Because nevirapine is extensively metabolized by the liver and nevirapine metabolites are
extensively eliminated by the kidneys, the drug should be used with caution in patients with
renal or hepatic dysfunction. The manufacturer states that data currently are insufficient to
recommend a nevirapine dosage for patients who have hepatic dysfunction or renal
insufficiency or are undergoing hemodialysis.
Oral nevirapine is labeled for use in combination with dideoxynucleoside reverse transcriptase
inhibitors for the treatment of HIV-1 infections in adults.
Resistance: Strains of HIV-1 with reduced susceptibility to nevirapine have been produced in
vitro. Strains of HIV-1 resistant to nevirapine may be cross-resistant to some other
nonnucleoside reverse transcriptase inhibitors.
Adverse effects: The drug appears to be well tolerated when administered in combination with
zidovudine (with or without didanosine). The major toxicity associated with nevirapine to date is
rash, including severe or life-threatening rash. Manifestations of severe rash or rash associated
with constitutional symptoms.
Fusion Inhibitors
Enfuvirtide (T-20): Enfuvirtide is the first approved agent in fusion inhibitors. Can be prescribed
in combination with other anteretroviral agents, for experienced HIV patients whose viral load
remains detectable despite ongoing therapy. HIV-1 isolates resistant to NRTIs, NNRTIs ans PIs
were susepteble to enfuvirtide. Enfuvirtide has a robust safety profile.
Other Antiviral Agents
Amantadine, Rimantadine
Amantadine/ rimantadine inhibit uncoating of the viral RNA of influenza A within infected host
cells, thus preventing its replication.
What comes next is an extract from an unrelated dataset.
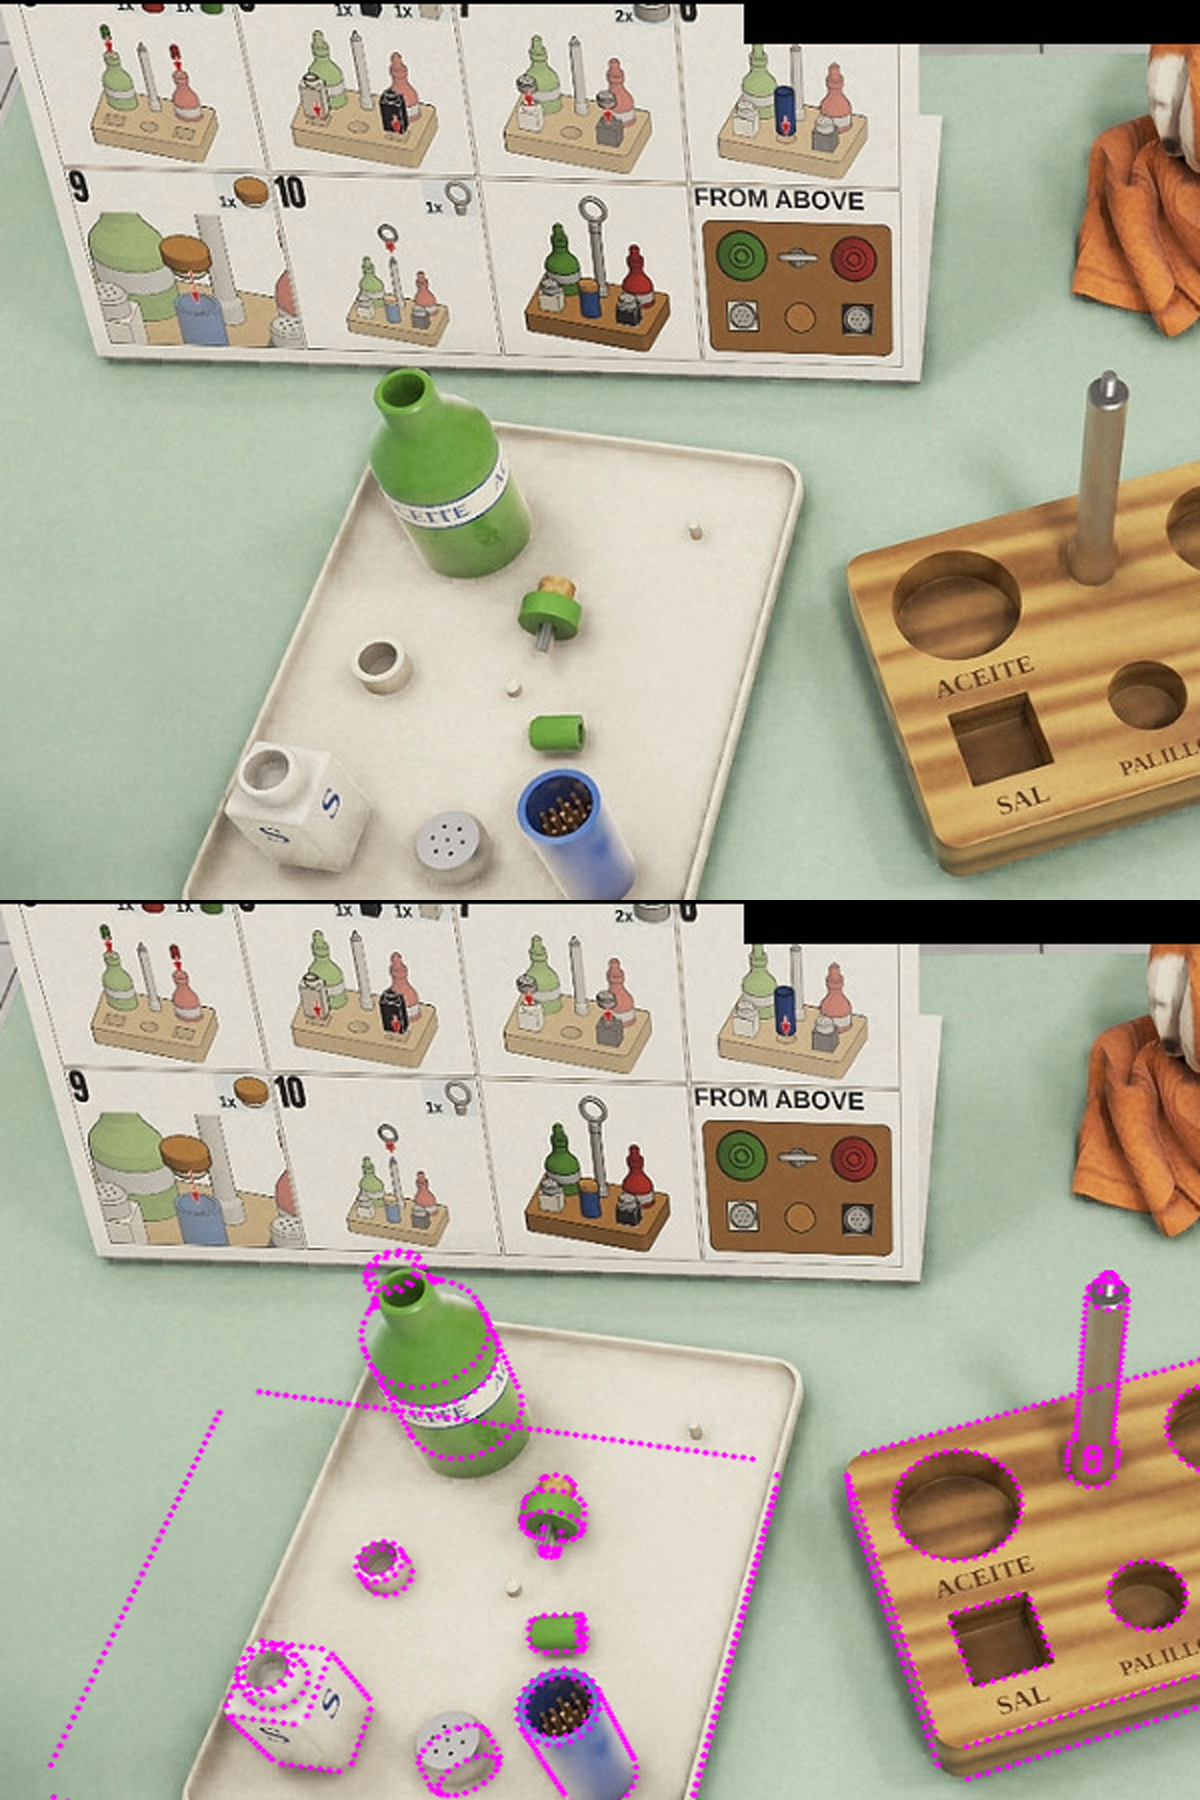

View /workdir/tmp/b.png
Both agents are effective in the prevention of influenza a
virus infection in high-risk individuals. Additionally, both drugs can be used in the treatment of
influenza A, effectively reducing the duration of symptoms when administered within 48 hours
after their onset. The most common side effects are gastrointestinal intolerance and central
nervous system effects (eg, nervousness, difficulty in concentrating, lightheadedness).